Desplegó, luego, una inusitada actividad para llegar a los abismos en que se mueve la ceguera cósmica. Cubiertos los ojos con una capucha, imaginó la oscuridad absoluta en el universo. Las estrellas habían perdido el fragor incendiario de sus entrañas y se movían en la negrura y el silencio del espacio. Podían no existir ciegos físicos, pero los había virtuales al no poder percibir nada por falta de luz. ¿Sería capaz de desenvolverse el mundo en aquellas aterradoras tinieblas? Nunca lo supo. Lo único que llegó a saber es que salir a la calle con los ojos tapados era harto peligroso. Dos coches trataron de evitarlo, pero un tercero lo mandó al hospital, donde los médicos perdieron la cuenta de las lesiones y magulladuras. Cuando salió, después de meses, bizmado aún y con mataduras en todo el cuerpo, cuantos le veían hablaban de milagro y fortuna. Al año no le quedaba otra secuencia que la de habérsele acentuado la cojera del mal de ojo y dos chirlos en los carrillos.

Un día, con aspecto de estar de vuelta de todo, se proclamó inventor de las bacanales.

Como nadie le hizo caso, armó un gran alboroto amenazando con registrar su invento y cobrar sumas descomunales a cuantos en adelante quisieran entregarse al desenfreno vinícola. Pero entonces le llegó el tiempo de sentar la cabeza y la cosa no fue a más.

Perdió, a poco, el entusiasmo por lo banal y se puso a buscar esposa para formar una familia como era rigor hacer a su edad.

Conoció, entonces, a Petrovna Vinogradova.



II Petrovna, la madre.

Petrovna Vinogradova era el envés de Hermann. Quizá por eso se avinieron ambos tan de maravilla. Apenas conocerse, iban ya a salto de mata, por no poderlo hacer de cama, en orden a la guarda de las apariencias.

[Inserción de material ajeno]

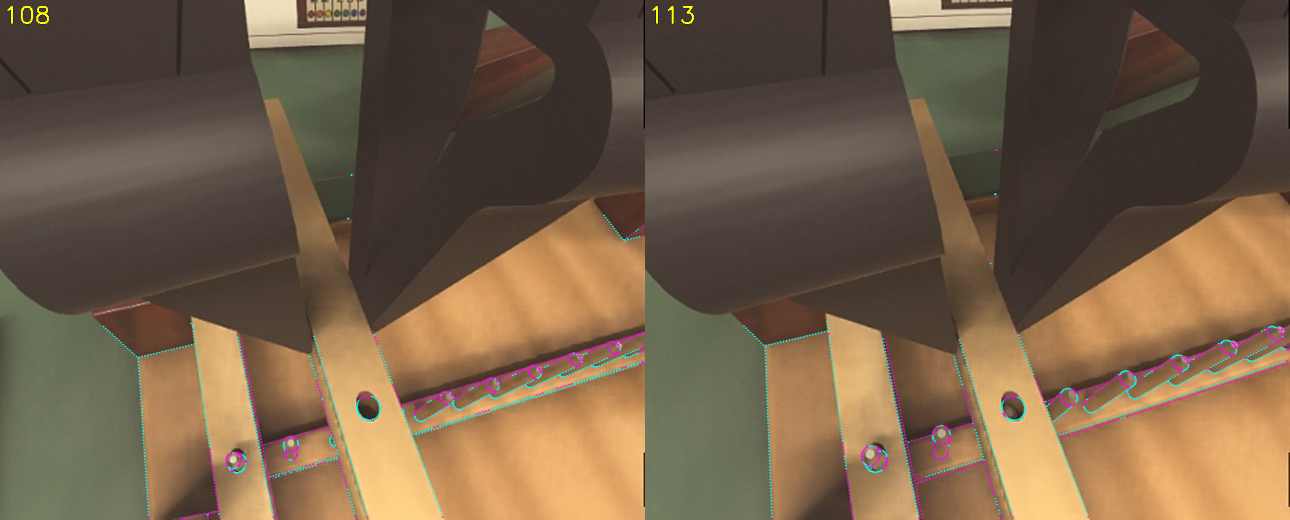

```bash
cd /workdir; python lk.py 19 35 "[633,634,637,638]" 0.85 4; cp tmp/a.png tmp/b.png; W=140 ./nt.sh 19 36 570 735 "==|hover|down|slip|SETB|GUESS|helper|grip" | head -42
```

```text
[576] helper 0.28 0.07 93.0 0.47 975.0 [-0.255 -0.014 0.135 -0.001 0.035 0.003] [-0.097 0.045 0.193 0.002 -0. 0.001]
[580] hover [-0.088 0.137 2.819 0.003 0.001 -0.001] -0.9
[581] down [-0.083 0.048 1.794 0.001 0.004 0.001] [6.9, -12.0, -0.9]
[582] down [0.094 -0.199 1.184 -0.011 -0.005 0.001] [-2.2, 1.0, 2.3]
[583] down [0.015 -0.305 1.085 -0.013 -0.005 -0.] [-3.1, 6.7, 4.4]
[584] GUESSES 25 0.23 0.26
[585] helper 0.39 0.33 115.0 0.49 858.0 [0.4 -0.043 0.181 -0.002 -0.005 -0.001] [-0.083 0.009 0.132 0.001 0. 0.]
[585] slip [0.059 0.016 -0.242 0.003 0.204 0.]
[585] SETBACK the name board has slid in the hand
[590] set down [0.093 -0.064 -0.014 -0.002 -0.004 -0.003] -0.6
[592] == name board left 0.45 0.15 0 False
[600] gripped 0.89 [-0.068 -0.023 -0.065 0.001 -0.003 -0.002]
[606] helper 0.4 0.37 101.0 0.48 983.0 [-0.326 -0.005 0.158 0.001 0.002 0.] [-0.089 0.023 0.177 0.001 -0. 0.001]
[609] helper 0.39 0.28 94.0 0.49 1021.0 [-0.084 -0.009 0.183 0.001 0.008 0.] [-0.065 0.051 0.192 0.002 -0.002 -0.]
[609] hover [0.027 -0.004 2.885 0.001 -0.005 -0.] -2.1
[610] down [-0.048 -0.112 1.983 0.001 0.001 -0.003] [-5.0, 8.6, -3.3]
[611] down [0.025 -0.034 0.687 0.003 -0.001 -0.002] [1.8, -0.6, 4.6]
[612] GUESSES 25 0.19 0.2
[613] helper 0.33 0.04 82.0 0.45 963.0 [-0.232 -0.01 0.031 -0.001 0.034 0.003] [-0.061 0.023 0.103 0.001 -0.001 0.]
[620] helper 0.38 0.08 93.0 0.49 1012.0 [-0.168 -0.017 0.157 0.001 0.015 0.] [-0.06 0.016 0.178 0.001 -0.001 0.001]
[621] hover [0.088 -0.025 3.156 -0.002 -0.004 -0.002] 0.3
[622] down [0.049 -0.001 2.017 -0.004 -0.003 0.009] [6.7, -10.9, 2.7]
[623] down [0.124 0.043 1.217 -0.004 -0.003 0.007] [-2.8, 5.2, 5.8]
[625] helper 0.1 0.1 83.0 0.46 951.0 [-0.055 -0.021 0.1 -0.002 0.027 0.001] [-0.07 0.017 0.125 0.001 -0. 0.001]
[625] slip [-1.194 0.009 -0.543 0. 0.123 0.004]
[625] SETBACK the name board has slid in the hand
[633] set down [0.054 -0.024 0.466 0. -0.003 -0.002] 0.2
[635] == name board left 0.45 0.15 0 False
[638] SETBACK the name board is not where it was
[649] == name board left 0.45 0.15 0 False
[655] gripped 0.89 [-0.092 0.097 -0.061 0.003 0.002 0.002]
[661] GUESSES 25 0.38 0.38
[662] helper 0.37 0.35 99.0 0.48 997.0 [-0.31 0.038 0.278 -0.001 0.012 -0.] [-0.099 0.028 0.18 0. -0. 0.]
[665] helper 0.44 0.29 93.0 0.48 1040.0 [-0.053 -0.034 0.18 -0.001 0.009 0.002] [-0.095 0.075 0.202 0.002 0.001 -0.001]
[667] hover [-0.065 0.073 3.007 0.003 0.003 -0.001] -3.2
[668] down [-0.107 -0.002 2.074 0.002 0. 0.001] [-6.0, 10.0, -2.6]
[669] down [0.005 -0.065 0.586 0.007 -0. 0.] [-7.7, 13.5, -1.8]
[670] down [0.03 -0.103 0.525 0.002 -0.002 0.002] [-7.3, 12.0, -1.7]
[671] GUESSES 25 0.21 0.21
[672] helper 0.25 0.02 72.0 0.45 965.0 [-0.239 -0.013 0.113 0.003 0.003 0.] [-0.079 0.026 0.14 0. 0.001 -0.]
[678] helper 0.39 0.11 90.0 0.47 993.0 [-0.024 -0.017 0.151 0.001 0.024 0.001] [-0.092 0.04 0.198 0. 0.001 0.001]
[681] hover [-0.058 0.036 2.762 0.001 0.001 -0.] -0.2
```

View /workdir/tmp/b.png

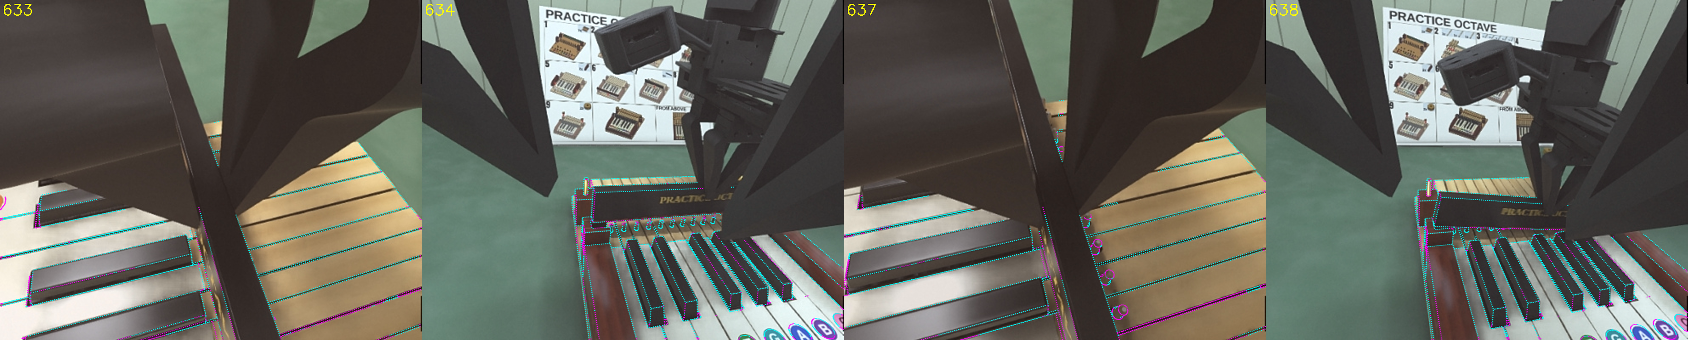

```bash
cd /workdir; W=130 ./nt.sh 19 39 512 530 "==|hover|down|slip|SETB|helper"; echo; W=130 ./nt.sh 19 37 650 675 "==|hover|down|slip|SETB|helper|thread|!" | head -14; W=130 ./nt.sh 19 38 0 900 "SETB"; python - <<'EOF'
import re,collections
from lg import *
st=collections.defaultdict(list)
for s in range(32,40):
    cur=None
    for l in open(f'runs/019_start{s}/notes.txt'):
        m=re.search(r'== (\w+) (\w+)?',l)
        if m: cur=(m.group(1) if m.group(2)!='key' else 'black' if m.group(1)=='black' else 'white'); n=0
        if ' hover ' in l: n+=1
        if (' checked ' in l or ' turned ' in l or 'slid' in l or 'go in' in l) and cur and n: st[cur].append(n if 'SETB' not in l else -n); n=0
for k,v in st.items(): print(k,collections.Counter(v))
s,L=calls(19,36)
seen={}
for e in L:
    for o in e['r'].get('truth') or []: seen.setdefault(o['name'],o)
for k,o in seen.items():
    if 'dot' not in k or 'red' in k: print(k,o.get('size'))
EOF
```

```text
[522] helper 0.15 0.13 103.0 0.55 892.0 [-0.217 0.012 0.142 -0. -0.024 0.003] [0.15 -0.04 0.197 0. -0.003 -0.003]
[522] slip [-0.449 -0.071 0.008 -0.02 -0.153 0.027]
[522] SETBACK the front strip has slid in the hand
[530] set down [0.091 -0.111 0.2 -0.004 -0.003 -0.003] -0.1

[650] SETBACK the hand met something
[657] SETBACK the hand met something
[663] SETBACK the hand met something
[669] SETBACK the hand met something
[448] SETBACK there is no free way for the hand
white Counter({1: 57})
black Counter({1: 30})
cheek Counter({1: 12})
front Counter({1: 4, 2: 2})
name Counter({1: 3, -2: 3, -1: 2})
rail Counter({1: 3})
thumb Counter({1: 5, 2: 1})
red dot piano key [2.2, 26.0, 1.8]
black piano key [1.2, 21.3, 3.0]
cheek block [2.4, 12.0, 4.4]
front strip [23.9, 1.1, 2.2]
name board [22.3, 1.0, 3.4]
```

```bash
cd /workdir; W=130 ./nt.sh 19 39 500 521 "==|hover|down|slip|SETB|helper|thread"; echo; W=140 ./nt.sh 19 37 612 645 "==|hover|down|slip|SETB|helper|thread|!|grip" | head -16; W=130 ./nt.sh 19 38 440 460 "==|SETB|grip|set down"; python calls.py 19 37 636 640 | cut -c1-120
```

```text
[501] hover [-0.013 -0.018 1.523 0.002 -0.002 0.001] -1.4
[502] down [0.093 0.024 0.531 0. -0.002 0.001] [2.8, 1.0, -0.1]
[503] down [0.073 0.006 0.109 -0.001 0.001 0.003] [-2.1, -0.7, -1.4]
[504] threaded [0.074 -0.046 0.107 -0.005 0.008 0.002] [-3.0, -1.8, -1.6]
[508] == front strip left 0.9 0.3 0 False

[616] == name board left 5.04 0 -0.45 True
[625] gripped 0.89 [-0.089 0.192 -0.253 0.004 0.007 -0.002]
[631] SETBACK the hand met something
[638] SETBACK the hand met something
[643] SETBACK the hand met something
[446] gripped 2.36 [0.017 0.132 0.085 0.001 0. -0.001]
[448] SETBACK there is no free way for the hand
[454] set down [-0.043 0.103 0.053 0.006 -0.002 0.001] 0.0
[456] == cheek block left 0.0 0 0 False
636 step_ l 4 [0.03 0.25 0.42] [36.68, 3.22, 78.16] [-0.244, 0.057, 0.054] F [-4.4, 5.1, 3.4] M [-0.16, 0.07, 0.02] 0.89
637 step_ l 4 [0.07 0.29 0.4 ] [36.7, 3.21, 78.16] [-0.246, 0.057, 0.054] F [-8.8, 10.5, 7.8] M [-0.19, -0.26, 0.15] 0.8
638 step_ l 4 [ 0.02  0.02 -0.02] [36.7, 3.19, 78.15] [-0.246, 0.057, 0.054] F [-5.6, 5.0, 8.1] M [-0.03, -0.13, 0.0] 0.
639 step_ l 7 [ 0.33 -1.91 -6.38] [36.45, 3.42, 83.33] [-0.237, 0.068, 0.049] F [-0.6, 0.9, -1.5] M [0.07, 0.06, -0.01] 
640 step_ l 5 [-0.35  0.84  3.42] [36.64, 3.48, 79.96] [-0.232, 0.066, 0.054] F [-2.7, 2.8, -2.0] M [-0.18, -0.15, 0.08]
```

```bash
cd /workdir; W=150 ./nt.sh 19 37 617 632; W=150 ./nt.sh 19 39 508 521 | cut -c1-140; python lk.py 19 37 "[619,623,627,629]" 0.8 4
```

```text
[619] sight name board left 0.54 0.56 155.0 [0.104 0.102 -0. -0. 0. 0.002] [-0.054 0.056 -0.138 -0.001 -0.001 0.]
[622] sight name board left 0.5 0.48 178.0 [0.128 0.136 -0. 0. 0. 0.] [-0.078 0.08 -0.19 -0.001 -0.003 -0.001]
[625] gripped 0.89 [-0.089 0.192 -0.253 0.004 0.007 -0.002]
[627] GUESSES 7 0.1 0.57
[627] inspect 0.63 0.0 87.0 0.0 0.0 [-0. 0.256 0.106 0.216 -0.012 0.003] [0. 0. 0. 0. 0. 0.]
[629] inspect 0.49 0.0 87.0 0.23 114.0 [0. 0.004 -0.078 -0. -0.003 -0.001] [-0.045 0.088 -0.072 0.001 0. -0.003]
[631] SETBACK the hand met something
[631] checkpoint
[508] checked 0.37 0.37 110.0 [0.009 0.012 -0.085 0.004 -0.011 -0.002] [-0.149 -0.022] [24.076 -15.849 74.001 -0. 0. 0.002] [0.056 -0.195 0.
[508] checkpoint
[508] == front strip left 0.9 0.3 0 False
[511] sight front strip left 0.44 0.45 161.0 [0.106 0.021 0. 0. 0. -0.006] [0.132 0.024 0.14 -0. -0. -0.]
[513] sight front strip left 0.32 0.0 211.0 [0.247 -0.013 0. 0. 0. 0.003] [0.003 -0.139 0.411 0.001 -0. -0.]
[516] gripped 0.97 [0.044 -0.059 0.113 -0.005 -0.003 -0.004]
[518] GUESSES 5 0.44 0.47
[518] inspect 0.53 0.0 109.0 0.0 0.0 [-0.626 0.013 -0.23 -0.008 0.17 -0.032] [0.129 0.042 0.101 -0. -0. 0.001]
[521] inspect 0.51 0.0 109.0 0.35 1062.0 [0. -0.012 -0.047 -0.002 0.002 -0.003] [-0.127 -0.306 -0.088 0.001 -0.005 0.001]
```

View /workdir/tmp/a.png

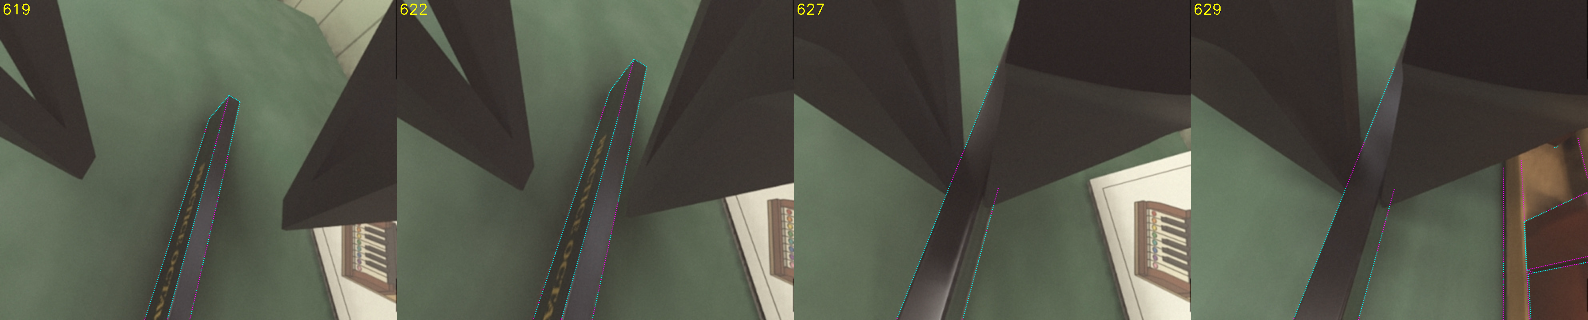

Cuando se miraba a Petrovna se pensaba primero, y ante todo, en una mujer gorda, sin paliativos. Las carnes le desbordaban por encima de la ropa pese a las muy cumplidas haldas que vestía, pero eran unas carnes majestuosas, gratas, no esas grasientas y fofas de aspecto desagradable. Los brazos, los muslos, los pechos de Petrovna invitaban al pellizco honesto, cargado de ternura y regocijo. Pero, ¡ojo!, que nadie intentara el pellizco por mucha honestad que imprimiera al acto porque se enfrentaría a su enojo. Estaba orgullosa de ser mujer de un solo hombre y así quería seguir siendo. Ciertamente no había llegado al matrimonio entera, pero no había sido por procaz desenfreno o lujuriosa voluptuosidad, sino por el mucho amor hacia Hermann a quien nunca supo negar nada, ni siquiera su doncellez.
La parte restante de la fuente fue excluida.